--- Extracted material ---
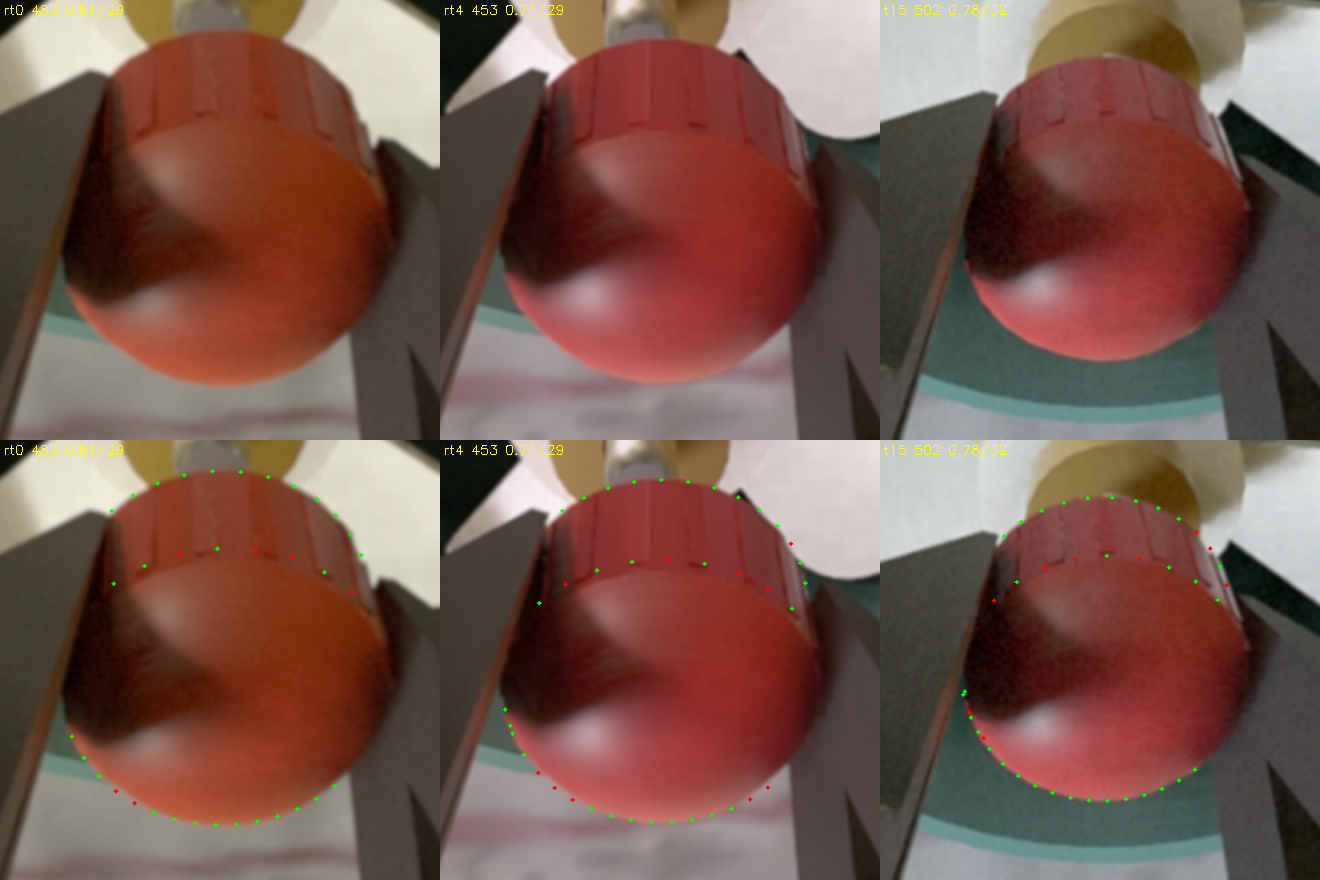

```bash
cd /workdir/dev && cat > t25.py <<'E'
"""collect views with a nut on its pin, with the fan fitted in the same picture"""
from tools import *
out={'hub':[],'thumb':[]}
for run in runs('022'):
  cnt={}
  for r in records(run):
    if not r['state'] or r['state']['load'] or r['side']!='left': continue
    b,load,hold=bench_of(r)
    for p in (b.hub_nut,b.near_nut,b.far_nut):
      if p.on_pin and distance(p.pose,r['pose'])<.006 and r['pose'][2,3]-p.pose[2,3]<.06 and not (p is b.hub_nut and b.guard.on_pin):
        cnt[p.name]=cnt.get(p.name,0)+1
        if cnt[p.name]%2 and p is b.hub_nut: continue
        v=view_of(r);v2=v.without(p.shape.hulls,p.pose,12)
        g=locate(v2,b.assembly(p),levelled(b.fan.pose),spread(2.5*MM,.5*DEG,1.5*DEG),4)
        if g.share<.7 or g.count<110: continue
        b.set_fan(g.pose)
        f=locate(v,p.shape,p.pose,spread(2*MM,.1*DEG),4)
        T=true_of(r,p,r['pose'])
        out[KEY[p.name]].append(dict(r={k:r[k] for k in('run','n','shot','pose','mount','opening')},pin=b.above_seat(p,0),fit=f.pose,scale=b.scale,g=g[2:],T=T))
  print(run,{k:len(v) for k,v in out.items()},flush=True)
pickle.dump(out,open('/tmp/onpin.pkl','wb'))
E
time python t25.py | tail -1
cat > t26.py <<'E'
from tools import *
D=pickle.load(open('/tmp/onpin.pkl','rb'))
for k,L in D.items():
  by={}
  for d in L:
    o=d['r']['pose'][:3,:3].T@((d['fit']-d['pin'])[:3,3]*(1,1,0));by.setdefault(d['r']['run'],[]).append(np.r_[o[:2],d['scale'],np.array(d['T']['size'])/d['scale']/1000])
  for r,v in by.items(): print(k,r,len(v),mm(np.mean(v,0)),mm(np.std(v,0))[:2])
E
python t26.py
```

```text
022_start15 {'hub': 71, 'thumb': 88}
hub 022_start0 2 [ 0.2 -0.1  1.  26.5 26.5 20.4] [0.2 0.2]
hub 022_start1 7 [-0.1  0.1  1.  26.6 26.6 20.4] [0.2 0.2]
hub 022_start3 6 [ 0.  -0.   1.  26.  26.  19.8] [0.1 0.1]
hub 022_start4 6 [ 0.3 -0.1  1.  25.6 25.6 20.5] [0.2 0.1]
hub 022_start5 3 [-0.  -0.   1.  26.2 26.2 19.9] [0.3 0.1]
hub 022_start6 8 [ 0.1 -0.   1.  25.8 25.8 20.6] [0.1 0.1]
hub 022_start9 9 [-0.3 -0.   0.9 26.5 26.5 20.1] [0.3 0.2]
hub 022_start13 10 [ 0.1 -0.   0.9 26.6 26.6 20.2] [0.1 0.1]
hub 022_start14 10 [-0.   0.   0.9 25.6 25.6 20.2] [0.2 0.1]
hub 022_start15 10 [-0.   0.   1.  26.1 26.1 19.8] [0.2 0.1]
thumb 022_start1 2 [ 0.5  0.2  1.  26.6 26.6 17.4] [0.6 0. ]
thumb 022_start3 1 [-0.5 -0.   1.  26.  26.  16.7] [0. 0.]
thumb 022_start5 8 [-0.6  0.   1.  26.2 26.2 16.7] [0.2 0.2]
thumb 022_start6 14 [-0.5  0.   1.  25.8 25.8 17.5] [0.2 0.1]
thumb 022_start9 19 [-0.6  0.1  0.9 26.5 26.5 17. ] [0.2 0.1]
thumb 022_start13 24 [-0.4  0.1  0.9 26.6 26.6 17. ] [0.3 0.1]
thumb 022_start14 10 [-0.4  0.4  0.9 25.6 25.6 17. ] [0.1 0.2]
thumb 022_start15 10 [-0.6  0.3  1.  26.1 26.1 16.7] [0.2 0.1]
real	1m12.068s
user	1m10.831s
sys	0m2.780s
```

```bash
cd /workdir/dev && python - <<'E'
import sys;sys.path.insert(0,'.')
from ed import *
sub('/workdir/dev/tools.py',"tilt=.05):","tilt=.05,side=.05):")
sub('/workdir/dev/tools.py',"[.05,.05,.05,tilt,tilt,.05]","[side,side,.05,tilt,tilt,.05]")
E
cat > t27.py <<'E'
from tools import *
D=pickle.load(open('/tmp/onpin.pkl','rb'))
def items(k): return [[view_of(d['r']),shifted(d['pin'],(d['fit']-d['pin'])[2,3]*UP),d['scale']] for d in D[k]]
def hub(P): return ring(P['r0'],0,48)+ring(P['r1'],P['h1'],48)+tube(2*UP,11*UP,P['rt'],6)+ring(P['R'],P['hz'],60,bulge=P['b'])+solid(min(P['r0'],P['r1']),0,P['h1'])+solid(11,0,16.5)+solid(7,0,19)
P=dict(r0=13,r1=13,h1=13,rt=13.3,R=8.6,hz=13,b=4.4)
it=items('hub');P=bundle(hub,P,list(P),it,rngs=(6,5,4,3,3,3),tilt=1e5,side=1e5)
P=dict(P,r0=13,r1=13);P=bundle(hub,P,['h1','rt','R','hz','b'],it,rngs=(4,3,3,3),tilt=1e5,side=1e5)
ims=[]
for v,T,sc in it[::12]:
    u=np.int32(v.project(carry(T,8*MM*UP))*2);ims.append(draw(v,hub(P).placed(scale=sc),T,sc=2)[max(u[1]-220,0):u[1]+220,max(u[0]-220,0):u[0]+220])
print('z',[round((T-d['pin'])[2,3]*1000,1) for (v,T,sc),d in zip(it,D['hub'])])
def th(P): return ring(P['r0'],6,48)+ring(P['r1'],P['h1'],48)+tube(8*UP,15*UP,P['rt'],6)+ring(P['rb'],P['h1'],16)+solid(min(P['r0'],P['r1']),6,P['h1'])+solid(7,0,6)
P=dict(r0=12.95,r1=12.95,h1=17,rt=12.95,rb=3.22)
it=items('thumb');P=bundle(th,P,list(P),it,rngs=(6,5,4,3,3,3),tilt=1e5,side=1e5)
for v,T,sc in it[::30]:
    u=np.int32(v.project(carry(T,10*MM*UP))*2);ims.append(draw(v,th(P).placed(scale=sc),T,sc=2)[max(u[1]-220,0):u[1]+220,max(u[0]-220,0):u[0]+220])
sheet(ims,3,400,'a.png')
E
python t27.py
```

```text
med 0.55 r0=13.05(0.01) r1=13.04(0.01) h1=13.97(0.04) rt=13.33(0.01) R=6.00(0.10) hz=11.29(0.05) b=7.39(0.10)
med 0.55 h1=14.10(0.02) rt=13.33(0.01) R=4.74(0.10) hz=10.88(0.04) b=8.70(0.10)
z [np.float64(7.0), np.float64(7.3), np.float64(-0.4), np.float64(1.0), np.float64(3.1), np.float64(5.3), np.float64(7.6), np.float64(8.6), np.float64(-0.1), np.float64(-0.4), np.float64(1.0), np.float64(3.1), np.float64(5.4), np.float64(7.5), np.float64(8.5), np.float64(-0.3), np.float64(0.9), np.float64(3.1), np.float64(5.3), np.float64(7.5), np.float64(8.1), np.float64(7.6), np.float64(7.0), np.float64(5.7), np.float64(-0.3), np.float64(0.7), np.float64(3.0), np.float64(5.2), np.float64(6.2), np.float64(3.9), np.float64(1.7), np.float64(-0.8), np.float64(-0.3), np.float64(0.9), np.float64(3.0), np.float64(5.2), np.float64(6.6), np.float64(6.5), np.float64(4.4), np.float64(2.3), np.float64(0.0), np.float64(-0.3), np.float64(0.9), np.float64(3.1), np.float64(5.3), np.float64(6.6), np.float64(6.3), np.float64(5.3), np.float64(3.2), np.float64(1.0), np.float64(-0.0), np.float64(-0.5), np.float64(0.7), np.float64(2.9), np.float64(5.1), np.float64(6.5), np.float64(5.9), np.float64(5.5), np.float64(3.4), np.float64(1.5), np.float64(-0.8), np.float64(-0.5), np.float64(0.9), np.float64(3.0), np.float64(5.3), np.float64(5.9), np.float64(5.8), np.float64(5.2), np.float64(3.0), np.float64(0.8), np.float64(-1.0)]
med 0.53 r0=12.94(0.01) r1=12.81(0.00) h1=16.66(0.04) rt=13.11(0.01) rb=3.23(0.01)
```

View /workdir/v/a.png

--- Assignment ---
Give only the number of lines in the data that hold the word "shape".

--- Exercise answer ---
2